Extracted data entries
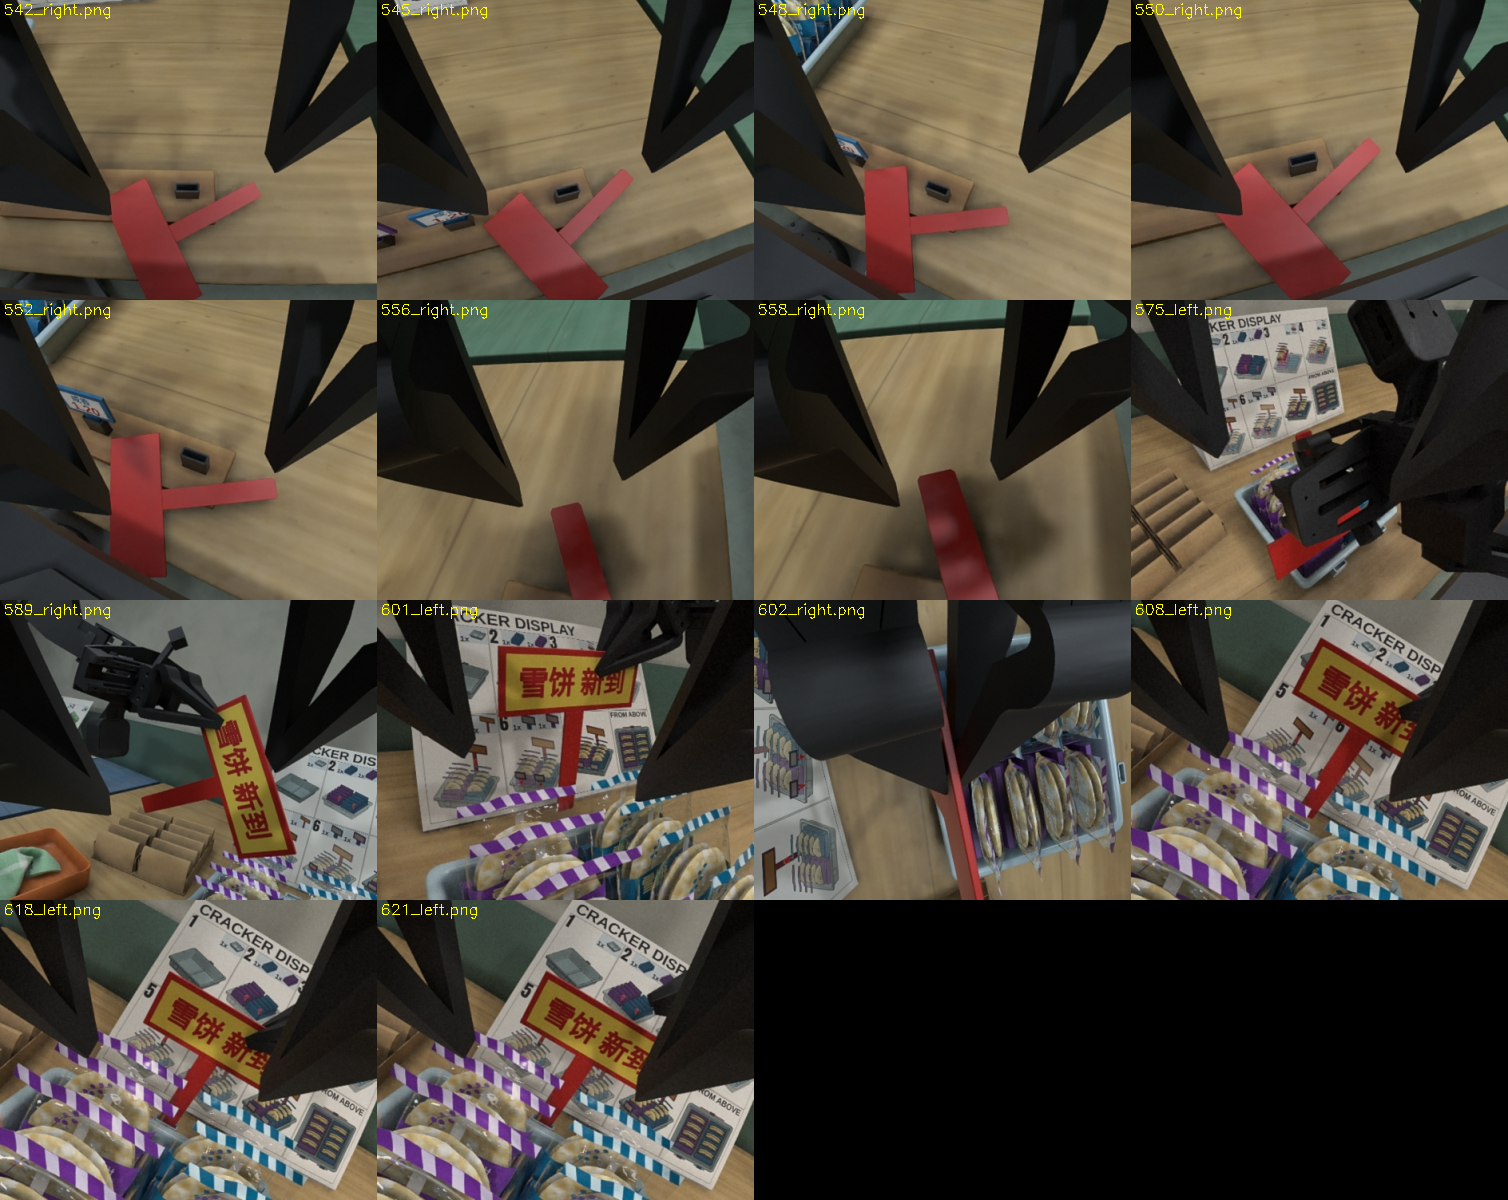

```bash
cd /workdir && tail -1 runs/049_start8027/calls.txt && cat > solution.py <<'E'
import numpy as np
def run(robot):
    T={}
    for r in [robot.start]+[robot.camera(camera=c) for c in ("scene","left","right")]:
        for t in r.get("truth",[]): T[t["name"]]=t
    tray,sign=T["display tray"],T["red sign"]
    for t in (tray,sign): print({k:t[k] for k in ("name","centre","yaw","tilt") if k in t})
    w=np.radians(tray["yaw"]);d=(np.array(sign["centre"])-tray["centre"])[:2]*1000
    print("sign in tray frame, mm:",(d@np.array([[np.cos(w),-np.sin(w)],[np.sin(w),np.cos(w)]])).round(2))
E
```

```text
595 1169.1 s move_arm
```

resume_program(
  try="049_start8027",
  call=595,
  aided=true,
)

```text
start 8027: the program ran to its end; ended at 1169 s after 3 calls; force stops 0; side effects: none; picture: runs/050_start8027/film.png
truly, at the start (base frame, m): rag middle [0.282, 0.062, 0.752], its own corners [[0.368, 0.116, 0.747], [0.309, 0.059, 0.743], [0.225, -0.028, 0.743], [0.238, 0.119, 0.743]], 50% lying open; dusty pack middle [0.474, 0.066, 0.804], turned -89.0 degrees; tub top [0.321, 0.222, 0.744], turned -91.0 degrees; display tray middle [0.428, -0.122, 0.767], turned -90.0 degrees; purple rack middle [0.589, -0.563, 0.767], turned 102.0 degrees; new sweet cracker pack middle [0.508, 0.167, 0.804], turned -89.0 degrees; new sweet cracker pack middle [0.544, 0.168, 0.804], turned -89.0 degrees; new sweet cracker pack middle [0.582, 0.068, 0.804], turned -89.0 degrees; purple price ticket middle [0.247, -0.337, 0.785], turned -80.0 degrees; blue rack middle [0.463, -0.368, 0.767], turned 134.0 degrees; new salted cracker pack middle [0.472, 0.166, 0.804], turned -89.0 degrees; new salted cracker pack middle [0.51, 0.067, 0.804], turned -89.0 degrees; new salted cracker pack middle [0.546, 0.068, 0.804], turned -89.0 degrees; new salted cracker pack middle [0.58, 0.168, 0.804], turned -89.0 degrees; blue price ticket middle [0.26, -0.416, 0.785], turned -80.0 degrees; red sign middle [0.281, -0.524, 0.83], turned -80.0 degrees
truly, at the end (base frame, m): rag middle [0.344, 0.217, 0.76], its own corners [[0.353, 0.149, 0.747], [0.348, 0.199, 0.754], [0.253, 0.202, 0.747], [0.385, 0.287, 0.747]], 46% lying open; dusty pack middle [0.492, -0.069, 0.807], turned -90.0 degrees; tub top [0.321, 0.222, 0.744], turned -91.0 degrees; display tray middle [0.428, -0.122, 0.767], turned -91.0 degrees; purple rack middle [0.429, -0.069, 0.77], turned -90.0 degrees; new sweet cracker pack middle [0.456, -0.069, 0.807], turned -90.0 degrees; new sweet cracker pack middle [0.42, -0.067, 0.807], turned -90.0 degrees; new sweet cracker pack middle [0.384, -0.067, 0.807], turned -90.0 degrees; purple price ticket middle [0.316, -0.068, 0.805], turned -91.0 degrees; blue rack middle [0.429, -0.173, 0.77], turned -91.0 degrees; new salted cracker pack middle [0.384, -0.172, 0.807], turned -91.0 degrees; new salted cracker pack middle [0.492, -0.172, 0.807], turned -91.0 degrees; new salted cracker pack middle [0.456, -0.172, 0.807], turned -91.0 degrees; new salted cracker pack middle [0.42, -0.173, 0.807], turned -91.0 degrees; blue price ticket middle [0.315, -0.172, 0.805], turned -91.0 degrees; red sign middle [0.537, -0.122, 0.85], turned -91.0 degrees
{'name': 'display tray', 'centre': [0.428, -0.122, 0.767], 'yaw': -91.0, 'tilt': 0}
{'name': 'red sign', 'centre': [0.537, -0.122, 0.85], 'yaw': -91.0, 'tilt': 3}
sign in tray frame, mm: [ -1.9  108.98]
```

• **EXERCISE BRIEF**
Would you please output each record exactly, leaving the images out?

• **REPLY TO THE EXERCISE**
```bash
cd /workdir && tail -1 runs/049_start8027/calls.txt && cat > solution.py <<'E'
import numpy as np
def run(robot):
    T={}
    for r in [robot.start]+[robot.camera(camera=c) for c in ("scene","left","right")]:
        for t in r.get("truth",[]): T[t["name"]]=t
    tray,sign=T["display tray"],T["red sign"]
    for t in (tray,sign): print({k:t[k] for k in ("name","centre","yaw","tilt") if k in t})
    w=np.radians(tray["yaw"]);d=(np.array(sign["centre"])-tray["centre"])[:2]*1000
    print("sign in tray frame, mm:",(d@np.array([[np.cos(w),-np.sin(w)],[np.sin(w),np.cos(w)]])).round(2))
E
```

```text
595 1169.1 s move_arm
```

resume_program(
  try="049_start8027",
  call=595,
  aided=true,
)

```text
start 8027: the program ran to its end; ended at 1169 s after 3 calls; force stops 0; side effects: none; picture: runs/050_start8027/film.png
truly, at the start (base frame, m): rag middle [0.282, 0.062, 0.752], its own corners [[0.368, 0.116, 0.747], [0.309, 0.059, 0.743], [0.225, -0.028, 0.743], [0.238, 0.119, 0.743]], 50% lying open; dusty pack middle [0.474, 0.066, 0.804], turned -89.0 degrees; tub top [0.321, 0.222, 0.744], turned -91.0 degrees; display tray middle [0.428, -0.122, 0.767], turned -90.0 degrees; purple rack middle [0.589, -0.563, 0.767], turned 102.0 degrees; new sweet cracker pack middle [0.508, 0.167, 0.804], turned -89.0 degrees; new sweet cracker pack middle [0.544, 0.168, 0.804], turned -89.0 degrees; new sweet cracker pack middle [0.582, 0.068, 0.804], turned -89.0 degrees; purple price ticket middle [0.247, -0.337, 0.785], turned -80.0 degrees; blue rack middle [0.463, -0.368, 0.767], turned 134.0 degrees; new salted cracker pack middle [0.472, 0.166, 0.804], turned -89.0 degrees; new salted cracker pack middle [0.51, 0.067, 0.804], turned -89.0 degrees; new salted cracker pack middle [0.546, 0.068, 0.804], turned -89.0 degrees; new salted cracker pack middle [0.58, 0.168, 0.804], turned -89.0 degrees; blue price ticket middle [0.26, -0.416, 0.785], turned -80.0 degrees; red sign middle [0.281, -0.524, 0.83], turned -80.0 degrees
truly, at the end (base frame, m): rag middle [0.344, 0.217, 0.76], its own corners [[0.353, 0.149, 0.747], [0.348, 0.199, 0.754], [0.253, 0.202, 0.747], [0.385, 0.287, 0.747]], 46% lying open; dusty pack middle [0.492, -0.069, 0.807], turned -90.0 degrees; tub top [0.321, 0.222, 0.744], turned -91.0 degrees; display tray middle [0.428, -0.122, 0.767], turned -91.0 degrees; purple rack middle [0.429, -0.069, 0.77], turned -90.0 degrees; new sweet cracker pack middle [0.456, -0.069, 0.807], turned -90.0 degrees; new sweet cracker pack middle [0.42, -0.067, 0.807], turned -90.0 degrees; new sweet cracker pack middle [0.384, -0.067, 0.807], turned -90.0 degrees; purple price ticket middle [0.316, -0.068, 0.805], turned -91.0 degrees; blue rack middle [0.429, -0.173, 0.77], turned -91.0 degrees; new salted cracker pack middle [0.384, -0.172, 0.807], turned -91.0 degrees; new salted cracker pack middle [0.492, -0.172, 0.807], turned -91.0 degrees; new salted cracker pack middle [0.456, -0.172, 0.807], turned -91.0 degrees; new salted cracker pack middle [0.42, -0.173, 0.807], turned -91.0 degrees; blue price ticket middle [0.315, -0.172, 0.805], turned -91.0 degrees; red sign middle [0.537, -0.122, 0.85], turned -91.0 degrees
{'name': 'display tray', 'centre': [0.428, -0.122, 0.767], 'yaw': -91.0, 'tilt': 0}
{'name': 'red sign', 'centre': [0.537, -0.122, 0.85], 'yaw': -91.0, 'tilt': 3}
sign in tray frame, mm: [ -1.9  108.98]
```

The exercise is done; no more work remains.